そっか、四月か。窓の下には病院を囲うように立ってる桜の木。
「桜って上から見るの、綺麗だよねー」
彼女は桜の花を見つめたまま笑う。
彼女の瞳はいつもと変わらずに深くて深すぎて何を考えているかなんて僕には分からなくて。悲しそうに笑う彼女を僕は傷つけないように大切に扱ってみたりする。
「桜ね、この病室からしか見えないんだって。道路側しか桜の木、ないから」
「うん、桜は綺麗だと思うよ」
考えてみると僕の病室からは桜の木、見えないな。
僕は桜は下からみたほうが綺麗だと思うのだけど。
僕は、多分知っていたから。
わかっていたから。
彼女の病気は、治らなくて。ずっと入院してることを知っていたから。
彼女は下から、桜を見たことがないんじゃないかって。
予想がついてしまったことに、ものすごく悲しくなった。
「ゆーちゃんってさ、生まれ変わったら何になりたい?」
自分でもびっくりするくらいの強引な話題転換。もし自分が言われたら、思わず聞き返してしまいそうなくらいの。
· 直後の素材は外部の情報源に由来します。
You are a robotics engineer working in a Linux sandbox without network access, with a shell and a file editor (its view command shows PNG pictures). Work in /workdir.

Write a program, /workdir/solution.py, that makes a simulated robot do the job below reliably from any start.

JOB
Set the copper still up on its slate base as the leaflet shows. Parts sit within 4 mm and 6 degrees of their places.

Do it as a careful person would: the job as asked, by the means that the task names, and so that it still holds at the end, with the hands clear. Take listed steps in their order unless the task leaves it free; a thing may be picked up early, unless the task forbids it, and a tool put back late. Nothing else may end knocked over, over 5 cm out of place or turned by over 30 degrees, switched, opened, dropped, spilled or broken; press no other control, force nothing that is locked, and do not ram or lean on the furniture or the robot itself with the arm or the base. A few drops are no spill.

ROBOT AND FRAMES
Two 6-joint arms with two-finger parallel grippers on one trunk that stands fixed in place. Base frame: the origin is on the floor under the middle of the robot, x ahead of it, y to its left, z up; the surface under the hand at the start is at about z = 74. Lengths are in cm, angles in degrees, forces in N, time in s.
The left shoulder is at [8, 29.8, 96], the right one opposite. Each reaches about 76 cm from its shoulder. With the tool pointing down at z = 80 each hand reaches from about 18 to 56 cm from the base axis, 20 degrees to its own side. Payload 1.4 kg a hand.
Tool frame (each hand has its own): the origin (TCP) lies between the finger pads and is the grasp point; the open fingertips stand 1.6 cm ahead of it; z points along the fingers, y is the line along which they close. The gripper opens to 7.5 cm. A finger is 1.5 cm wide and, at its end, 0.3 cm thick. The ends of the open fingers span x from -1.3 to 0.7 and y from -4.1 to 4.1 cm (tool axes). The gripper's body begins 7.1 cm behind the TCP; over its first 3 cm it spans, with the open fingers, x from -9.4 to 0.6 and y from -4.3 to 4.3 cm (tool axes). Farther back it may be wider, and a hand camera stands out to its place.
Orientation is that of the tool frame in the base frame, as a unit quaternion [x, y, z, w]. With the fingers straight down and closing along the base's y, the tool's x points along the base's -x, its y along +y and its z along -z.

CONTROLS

彼女は「んー」と少し困ったように笑って、首をかしげる。
そして__何かを納得したようにああと頷いてまたいつものように笑った。
「私、生まれ変わりたくないかな。生きてるのって大変だし、いろんな人に迷惑かけるもん」
また、笑う。
悲しそうに、何を考えてるのかわからない瞳で。
____彼女の吐く嘘は優しすぎた。
優しすぎたから、僕には深すぎて見えなかった。
誰のことも深くは問わずに。自分のことも喋らない。
相手を心配させないように。自分がそうでいられるように暗示して。
そうやって自分自身にも嘘をつくんだ。
ほんと、どこまでも
______似てる。
彼女の瞳をしっかりと見て、僕は返事を返した。